Oil, butter, or spray a standard pie plate or a 2-quart baking dish (use the latter for closer to 5 pounds of squash).
Cut the squash crosswise into four equally thick rounds and place them on a baking sheet.
Lightly sprinkle with salt, ensuring not to use any oil, and bake for an hour, flipping halfway through the cooking process to ensure even baking.
Step 2: Fry the Zucchini
Coat the bottom of a medium skillet with olive oil and heat thoroughly over medium-high heat.
Add as many zucchini slices as will fit in a single layer and fry them on one side for 3 to 5 minutes until golden brown.
Flip the zucchini slices, fry on the other side, then remove to paper towels to drain.
Lightly sprinkle with salt.
Continue this process, adding more oil as needed, until all zucchini slices are fried.
Set them aside for later.
Step 3: Prepare the Ricotta Mixture
To prepare the ricotta mixture, first place the tomato sauce in a fine mesh strainer over a bowl and stir occasionally to drain excess water.
Then, heat a teaspoon of oil in the skillet used for the zucchini over medium heat, add the onions, and cook for 7 to 10 minutes until softened and moderately browned.
Transfer the onions to a large mixing bowl.

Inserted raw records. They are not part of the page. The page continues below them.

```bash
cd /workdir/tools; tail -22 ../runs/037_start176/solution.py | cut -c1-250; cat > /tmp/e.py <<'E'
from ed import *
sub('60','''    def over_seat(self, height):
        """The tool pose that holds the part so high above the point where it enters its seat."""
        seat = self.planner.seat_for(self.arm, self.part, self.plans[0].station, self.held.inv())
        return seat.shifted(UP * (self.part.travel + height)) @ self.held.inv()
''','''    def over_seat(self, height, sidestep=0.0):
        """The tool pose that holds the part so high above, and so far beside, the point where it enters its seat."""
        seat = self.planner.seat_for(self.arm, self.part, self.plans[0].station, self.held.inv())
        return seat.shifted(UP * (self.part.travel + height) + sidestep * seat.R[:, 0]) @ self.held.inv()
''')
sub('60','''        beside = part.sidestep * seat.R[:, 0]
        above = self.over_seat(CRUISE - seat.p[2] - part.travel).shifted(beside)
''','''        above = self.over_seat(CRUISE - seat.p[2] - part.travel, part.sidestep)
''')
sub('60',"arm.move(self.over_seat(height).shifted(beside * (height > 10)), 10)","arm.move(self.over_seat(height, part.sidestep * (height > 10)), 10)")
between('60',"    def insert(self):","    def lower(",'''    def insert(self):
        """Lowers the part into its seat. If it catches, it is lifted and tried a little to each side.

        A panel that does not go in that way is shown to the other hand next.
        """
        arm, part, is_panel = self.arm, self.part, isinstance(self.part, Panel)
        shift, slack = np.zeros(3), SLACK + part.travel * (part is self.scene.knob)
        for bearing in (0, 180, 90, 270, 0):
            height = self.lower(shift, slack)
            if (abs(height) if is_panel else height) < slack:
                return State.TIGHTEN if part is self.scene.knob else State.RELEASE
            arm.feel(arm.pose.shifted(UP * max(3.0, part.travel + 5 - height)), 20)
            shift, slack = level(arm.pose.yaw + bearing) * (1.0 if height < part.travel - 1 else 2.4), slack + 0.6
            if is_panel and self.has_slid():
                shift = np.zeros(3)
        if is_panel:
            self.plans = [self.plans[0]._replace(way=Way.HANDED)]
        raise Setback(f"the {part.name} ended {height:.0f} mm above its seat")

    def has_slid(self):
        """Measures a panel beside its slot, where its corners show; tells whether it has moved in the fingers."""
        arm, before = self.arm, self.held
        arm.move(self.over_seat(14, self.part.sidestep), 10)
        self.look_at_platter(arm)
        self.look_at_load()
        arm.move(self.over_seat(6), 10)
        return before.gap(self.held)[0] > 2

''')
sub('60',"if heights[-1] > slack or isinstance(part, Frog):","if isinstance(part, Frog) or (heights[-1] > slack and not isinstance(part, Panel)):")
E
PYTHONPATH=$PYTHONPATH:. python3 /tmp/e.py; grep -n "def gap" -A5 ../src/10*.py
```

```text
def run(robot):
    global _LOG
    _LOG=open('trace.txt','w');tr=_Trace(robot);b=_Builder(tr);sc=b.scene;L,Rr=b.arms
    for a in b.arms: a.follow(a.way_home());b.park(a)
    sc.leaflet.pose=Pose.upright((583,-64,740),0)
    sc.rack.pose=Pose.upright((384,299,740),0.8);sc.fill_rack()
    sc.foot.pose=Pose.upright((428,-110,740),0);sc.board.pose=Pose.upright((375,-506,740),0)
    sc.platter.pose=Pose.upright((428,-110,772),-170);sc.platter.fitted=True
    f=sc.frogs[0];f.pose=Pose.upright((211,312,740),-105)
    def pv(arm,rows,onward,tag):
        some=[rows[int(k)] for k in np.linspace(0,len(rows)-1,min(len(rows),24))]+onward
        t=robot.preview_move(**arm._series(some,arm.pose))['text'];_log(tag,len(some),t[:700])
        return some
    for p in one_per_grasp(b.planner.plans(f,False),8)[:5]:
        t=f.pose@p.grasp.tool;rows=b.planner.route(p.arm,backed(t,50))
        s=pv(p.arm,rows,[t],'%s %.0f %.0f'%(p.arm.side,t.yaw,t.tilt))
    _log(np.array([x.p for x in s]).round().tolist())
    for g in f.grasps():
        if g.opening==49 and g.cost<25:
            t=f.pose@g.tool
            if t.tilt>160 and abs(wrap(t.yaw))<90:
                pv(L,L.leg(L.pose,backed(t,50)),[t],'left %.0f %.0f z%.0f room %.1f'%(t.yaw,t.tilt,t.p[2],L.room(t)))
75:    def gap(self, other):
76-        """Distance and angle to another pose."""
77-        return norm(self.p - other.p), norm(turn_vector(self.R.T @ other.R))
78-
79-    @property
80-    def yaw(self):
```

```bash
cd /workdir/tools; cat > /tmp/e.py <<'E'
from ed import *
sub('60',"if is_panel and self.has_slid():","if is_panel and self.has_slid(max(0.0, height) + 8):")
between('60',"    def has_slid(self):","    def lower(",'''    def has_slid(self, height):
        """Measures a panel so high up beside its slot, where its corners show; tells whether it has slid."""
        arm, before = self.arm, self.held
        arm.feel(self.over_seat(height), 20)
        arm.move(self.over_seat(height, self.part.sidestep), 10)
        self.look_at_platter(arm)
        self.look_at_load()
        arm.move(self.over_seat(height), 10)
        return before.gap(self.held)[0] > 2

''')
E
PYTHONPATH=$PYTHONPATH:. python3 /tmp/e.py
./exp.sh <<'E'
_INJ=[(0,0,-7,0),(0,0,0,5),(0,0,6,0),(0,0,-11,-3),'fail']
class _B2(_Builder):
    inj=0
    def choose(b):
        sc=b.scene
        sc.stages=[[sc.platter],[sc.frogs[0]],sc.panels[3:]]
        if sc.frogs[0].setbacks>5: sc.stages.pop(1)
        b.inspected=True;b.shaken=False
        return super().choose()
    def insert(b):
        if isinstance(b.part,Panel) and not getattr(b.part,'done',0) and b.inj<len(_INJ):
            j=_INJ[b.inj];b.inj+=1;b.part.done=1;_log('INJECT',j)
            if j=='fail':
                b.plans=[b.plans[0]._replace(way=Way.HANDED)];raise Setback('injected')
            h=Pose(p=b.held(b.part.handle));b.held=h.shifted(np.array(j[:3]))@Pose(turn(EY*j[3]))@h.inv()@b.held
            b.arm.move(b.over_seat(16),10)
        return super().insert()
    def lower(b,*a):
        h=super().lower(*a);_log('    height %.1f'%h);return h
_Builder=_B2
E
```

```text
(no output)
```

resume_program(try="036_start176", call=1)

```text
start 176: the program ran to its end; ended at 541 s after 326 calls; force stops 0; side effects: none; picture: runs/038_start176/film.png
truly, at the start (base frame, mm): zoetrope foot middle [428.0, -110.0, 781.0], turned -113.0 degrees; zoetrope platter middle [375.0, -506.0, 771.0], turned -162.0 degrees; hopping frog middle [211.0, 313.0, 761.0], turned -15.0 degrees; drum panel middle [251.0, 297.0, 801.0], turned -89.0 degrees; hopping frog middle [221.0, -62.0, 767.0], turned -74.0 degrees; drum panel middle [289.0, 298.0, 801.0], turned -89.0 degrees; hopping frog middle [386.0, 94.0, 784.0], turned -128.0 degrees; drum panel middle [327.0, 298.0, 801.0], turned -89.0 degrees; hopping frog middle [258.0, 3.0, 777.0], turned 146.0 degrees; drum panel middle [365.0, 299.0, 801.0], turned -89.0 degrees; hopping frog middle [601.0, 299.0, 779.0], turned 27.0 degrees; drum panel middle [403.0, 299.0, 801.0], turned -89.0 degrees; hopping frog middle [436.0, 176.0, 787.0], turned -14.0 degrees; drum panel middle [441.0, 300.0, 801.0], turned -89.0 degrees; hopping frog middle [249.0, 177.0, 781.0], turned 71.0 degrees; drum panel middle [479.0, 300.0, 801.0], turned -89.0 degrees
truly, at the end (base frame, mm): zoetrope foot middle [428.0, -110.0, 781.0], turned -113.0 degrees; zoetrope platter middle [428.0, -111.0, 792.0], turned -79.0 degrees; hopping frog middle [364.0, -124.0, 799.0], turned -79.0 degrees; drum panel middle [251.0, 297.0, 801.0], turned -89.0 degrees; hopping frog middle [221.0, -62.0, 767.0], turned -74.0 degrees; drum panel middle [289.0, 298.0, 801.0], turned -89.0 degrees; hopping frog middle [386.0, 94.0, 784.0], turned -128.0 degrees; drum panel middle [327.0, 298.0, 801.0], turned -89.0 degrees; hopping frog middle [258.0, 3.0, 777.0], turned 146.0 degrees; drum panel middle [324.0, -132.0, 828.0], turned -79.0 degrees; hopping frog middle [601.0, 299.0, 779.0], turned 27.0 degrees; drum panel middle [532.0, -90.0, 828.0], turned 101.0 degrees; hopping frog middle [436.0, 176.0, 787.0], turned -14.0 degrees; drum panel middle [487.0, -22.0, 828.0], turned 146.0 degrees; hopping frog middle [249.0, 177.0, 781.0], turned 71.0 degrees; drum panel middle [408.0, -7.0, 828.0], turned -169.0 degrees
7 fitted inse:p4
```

Allow the onions to cool slightly before adding half of the Parmesan cheese, the ricotta, eggs, a teaspoon of salt, and ¼ teaspoon of pepper.
Stir everything together until well combined.
Step 4: Handle and Dry the Squash Noodles
Once the baked squash rounds are tender and have cooled slightly, use a fork to shred them into noodles.
Place the shredded squash into a colander over the sink or a bowl and press to remove as much water as possible.
To further dry out the squash noodles, spray the baking sheet with olive oil and spread the noodles in a single layer.
Heat in a 250°F oven for about 20 minutes.
Add the dried squash noodles to the ricotta mixture and mix well to combine.
Spread this squash mixture into your prepared pie plate or baking dish.
Step 5: Assemble and Bake the Pie
Top the squash mixture with an even layer of fried zucchini.
Gently spread all of the drained tomato sauce over the zucchini layer.
Top with either fontina or mozzarella cheese, the remaining Parmesan, and a pinch of black pepper.
Place the pie on a rimmed baking sheet to catch any overflow and bake at 375°F for 30 minutes until bubbly and the cheese has melted.
Increase the oven temperature to 425°F and bake for an additional 10 minutes to brown the top layer of cheese.
Step 6: Cool, Slice, and Serve
Allow the pie to cool briefly after removing it from the oven.
Cut into slices and serve, garnishing with freshly sliced basil for a fresh finishing touch.